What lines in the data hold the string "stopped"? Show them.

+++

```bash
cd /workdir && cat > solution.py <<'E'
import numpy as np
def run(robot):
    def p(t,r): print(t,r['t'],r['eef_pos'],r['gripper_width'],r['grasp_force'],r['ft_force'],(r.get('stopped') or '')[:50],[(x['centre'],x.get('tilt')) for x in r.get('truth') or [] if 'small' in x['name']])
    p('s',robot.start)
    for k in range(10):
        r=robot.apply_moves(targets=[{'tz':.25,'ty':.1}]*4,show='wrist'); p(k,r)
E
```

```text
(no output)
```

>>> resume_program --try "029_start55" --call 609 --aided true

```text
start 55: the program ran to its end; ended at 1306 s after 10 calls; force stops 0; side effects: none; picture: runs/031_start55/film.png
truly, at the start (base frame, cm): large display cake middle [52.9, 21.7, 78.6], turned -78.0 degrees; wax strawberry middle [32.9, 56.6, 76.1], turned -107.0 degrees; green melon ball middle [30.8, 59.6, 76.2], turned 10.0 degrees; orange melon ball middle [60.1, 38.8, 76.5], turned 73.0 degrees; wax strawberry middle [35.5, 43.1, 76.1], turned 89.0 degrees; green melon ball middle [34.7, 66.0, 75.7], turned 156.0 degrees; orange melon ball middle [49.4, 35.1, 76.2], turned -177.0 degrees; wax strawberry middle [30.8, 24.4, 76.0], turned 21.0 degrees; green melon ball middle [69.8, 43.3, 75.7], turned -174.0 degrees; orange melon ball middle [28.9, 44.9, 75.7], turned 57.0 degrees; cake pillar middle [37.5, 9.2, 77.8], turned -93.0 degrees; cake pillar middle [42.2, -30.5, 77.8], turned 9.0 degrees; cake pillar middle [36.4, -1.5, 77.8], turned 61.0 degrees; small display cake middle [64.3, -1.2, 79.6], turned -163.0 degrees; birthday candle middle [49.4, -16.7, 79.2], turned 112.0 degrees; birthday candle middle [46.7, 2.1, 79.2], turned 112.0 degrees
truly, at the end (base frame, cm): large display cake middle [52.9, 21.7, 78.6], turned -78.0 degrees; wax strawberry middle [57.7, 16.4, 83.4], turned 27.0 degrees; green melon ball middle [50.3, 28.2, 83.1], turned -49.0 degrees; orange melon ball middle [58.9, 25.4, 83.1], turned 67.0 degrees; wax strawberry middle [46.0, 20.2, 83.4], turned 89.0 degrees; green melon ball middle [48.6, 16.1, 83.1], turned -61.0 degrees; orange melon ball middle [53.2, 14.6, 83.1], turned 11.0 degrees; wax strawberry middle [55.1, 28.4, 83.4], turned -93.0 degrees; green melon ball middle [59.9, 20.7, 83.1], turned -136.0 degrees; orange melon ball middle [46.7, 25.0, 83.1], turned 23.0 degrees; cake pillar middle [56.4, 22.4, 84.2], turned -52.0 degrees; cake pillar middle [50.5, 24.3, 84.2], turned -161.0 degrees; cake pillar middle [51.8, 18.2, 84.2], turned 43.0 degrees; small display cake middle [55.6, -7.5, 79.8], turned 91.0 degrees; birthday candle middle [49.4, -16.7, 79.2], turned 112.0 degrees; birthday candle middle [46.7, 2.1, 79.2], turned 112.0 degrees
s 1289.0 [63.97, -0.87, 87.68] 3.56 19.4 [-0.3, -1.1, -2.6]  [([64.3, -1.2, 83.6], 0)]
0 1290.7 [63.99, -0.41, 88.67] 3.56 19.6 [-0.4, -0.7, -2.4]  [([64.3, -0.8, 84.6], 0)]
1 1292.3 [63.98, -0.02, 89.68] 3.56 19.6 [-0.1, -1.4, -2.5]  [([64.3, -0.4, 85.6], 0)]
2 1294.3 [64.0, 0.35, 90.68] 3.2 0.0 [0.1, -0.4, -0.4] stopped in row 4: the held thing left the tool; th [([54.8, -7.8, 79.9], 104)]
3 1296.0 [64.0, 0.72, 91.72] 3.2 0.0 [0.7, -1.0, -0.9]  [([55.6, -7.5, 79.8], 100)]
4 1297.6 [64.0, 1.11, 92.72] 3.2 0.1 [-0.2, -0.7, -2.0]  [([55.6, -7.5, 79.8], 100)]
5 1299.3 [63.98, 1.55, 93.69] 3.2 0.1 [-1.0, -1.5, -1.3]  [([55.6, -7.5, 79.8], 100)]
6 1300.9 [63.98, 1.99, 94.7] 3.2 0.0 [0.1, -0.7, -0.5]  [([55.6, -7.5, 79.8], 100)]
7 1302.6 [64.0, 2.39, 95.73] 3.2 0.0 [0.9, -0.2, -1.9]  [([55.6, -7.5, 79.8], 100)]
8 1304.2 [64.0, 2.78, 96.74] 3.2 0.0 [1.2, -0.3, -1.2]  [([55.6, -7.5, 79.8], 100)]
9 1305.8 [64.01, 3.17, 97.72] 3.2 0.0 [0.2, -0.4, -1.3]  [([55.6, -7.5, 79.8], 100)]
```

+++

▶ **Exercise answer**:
    def p(t,r): print(t,r['t'],r['eef_pos'],r['gripper_width'],r['grasp_force'],r['ft_force'],(r.get('stopped') or '')[:50],[(x['centre'],x.get('tilt')) for x in r.get('truth') or [] if 'small' in x['name']])
2 1294.3 [64.0, 0.35, 90.68] 3.2 0.0 [0.1, -0.4, -0.4] stopped in row 4: the held thing left the tool; th [([54.8, -7.8, 79.9], 104)]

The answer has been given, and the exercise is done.